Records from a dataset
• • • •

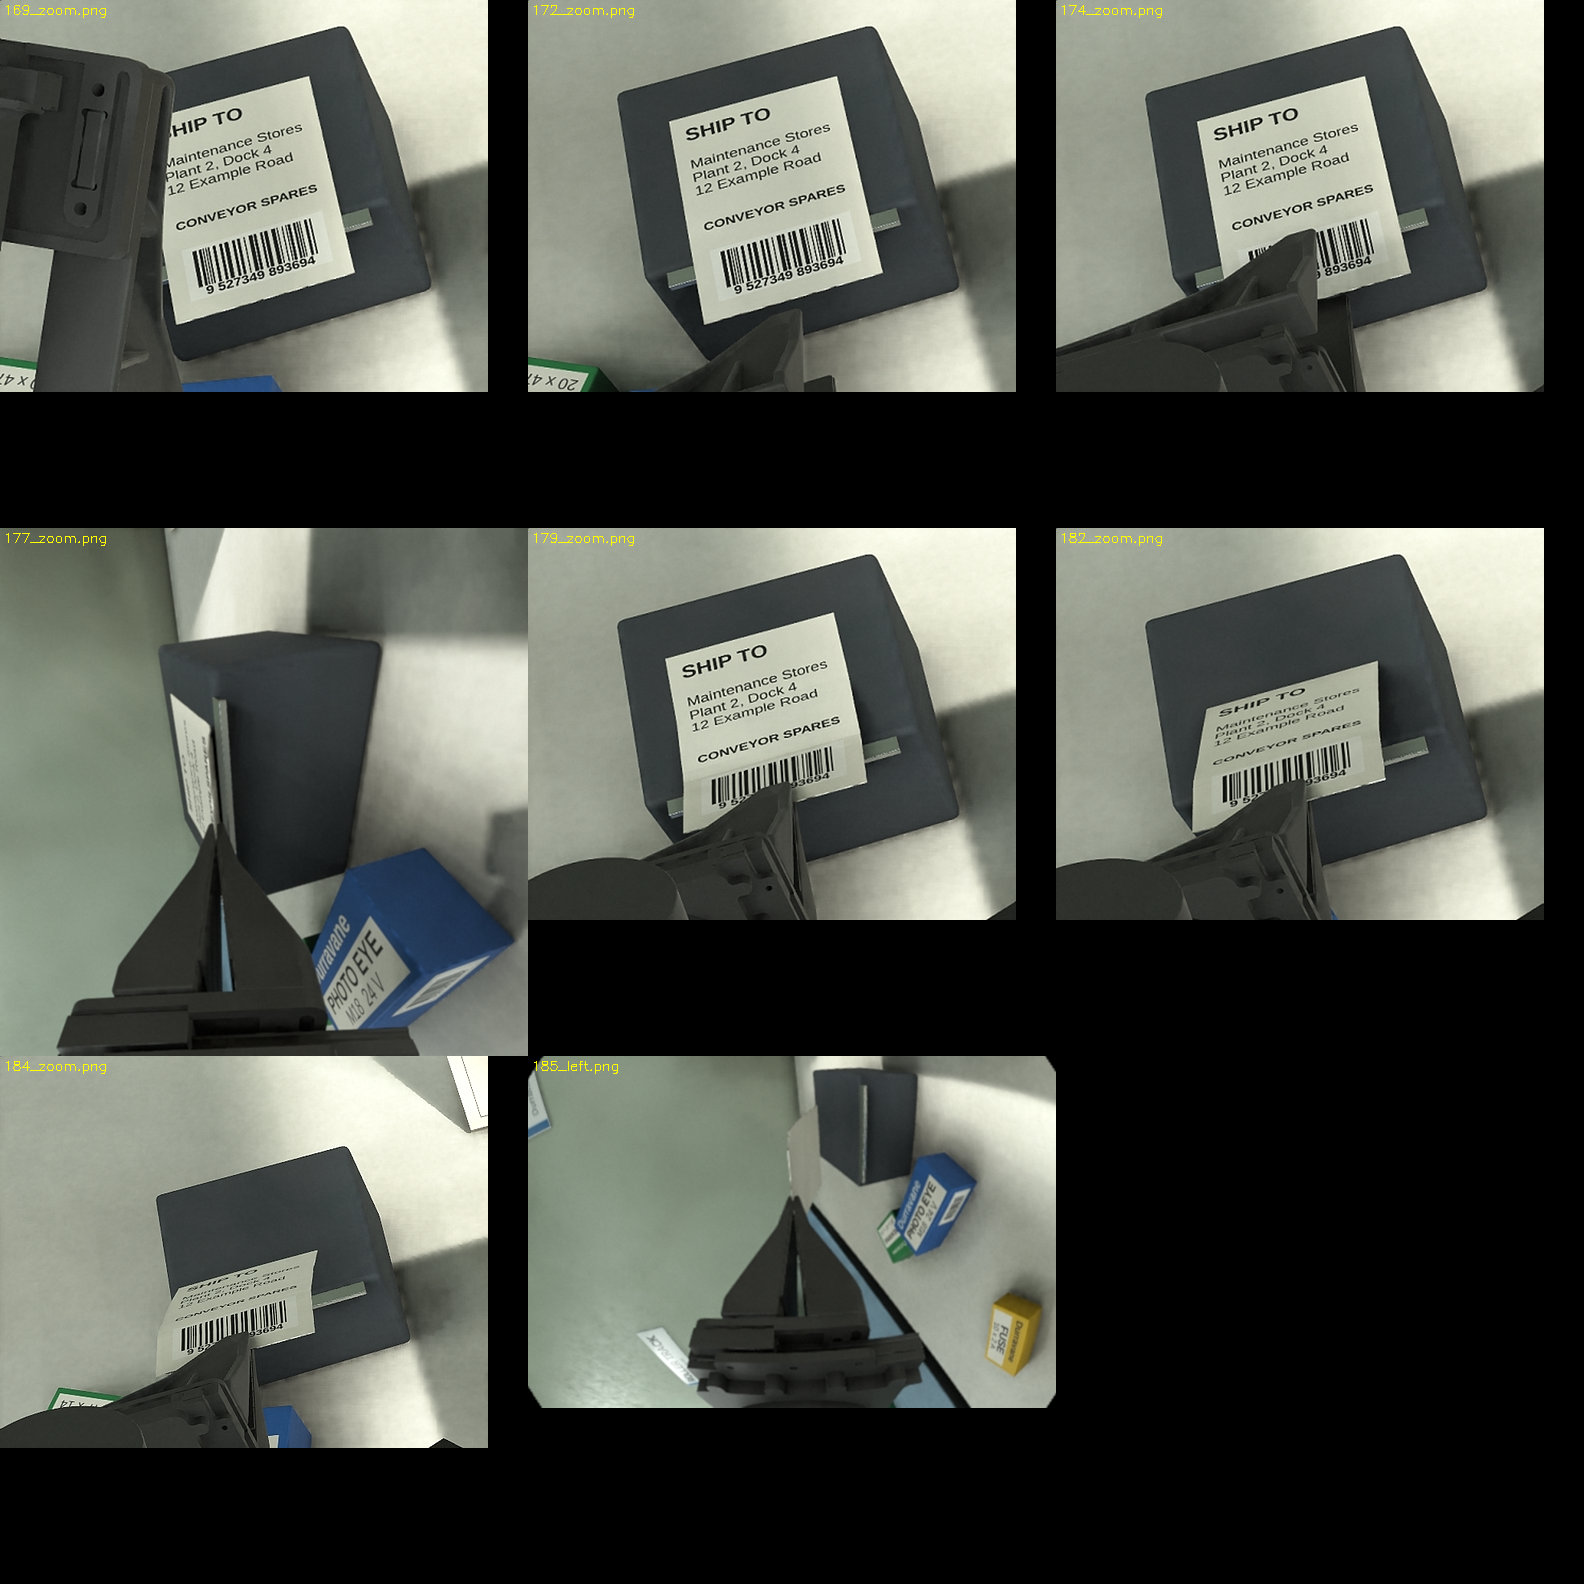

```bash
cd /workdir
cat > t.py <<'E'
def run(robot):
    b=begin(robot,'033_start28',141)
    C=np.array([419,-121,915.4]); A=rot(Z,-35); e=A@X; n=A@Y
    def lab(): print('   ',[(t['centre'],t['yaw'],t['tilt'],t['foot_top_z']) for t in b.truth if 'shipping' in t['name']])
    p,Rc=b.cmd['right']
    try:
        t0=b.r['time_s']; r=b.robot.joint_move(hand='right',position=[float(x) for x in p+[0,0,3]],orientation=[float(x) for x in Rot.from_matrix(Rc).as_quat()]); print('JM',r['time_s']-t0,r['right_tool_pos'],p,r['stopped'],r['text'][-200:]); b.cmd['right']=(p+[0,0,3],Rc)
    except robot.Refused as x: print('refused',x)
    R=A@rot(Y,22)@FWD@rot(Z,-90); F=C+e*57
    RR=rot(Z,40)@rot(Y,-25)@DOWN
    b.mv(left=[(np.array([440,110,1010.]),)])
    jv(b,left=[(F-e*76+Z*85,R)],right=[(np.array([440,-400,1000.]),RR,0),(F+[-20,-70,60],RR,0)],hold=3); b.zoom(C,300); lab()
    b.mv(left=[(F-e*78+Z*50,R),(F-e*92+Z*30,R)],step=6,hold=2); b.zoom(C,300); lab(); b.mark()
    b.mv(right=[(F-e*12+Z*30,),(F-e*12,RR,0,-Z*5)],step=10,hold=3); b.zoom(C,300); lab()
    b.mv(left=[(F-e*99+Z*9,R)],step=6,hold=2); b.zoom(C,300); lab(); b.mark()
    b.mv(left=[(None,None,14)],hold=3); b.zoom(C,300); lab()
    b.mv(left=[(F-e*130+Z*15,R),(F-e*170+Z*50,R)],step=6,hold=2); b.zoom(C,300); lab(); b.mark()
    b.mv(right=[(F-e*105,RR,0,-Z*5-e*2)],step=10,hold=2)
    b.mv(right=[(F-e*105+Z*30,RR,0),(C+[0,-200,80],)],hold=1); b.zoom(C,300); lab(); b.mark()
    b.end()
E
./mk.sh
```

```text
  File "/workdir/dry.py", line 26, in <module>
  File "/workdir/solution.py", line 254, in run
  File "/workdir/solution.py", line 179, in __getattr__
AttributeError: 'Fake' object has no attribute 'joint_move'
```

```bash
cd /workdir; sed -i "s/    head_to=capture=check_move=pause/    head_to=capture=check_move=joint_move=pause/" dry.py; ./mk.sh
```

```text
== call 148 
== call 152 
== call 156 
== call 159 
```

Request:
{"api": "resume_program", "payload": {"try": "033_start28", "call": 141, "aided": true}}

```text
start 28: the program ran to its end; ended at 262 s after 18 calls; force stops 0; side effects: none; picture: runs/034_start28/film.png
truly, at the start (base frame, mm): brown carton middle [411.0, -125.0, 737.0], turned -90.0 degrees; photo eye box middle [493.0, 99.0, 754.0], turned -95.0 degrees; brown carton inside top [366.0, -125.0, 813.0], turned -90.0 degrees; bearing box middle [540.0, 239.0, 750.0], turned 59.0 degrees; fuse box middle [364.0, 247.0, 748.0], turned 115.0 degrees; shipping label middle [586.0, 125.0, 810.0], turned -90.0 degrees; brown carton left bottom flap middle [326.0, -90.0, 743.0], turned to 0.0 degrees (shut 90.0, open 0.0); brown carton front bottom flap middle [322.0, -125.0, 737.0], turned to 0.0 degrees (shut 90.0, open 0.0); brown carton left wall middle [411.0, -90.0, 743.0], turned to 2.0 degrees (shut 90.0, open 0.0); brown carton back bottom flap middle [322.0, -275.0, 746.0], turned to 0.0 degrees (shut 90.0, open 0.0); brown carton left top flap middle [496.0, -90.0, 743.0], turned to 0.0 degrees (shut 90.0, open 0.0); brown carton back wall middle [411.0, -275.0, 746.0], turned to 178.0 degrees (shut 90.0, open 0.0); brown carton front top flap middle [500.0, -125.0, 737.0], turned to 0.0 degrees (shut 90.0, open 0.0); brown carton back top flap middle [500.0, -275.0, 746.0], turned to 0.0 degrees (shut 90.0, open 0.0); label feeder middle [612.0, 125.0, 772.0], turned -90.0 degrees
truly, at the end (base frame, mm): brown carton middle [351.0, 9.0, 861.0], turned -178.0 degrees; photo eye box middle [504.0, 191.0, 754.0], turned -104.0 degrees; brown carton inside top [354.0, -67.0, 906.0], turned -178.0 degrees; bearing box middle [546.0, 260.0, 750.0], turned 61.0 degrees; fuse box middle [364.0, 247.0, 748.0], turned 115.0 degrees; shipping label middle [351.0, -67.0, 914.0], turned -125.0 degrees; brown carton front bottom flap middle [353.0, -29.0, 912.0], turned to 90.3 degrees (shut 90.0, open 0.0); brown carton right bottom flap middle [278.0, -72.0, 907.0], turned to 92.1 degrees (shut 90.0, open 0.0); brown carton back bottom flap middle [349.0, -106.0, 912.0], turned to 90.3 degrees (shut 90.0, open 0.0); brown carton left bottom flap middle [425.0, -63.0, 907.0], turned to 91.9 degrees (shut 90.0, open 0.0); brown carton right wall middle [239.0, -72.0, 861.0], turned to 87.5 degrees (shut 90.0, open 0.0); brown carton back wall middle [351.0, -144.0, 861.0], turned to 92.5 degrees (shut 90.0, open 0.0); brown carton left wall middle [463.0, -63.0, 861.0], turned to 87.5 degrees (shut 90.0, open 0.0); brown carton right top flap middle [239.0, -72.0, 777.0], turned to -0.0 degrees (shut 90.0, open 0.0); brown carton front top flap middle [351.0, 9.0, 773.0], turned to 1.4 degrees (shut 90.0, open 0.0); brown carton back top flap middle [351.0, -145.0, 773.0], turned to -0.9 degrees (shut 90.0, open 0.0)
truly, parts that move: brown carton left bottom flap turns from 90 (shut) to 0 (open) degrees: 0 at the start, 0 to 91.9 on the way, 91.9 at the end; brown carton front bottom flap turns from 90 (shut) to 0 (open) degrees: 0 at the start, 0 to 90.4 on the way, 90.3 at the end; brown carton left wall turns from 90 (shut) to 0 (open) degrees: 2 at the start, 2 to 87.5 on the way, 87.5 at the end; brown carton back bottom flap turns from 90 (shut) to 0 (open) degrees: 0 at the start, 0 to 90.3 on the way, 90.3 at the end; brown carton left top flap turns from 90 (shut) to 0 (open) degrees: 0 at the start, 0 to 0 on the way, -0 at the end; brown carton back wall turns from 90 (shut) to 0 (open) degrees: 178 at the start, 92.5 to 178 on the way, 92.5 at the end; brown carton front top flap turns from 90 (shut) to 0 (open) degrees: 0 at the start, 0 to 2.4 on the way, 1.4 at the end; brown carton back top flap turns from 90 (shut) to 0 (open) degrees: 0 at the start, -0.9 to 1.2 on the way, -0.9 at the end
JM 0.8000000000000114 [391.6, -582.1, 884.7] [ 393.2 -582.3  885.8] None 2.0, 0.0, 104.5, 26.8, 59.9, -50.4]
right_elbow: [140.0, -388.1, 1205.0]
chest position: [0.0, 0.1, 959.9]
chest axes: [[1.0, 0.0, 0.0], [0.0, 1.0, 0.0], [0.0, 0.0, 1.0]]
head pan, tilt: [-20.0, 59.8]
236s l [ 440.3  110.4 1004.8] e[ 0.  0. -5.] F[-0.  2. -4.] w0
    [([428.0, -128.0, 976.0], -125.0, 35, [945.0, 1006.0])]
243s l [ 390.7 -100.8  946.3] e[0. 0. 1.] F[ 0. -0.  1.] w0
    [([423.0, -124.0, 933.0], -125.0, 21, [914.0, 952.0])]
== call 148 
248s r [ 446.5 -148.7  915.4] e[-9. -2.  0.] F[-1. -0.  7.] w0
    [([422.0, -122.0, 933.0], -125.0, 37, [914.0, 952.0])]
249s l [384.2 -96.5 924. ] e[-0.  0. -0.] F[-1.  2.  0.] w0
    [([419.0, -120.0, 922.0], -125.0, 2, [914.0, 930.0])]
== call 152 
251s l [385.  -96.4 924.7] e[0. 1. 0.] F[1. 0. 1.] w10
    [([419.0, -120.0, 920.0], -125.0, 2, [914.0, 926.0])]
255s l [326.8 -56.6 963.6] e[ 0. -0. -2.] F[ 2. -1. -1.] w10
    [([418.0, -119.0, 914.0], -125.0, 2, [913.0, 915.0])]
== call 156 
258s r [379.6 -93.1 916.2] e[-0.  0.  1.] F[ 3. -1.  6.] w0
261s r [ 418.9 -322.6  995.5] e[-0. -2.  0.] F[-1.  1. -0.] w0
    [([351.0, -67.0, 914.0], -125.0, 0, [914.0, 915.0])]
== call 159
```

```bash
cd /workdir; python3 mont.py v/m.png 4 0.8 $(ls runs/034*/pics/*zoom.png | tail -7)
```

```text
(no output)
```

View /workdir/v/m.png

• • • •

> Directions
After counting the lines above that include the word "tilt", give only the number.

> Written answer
2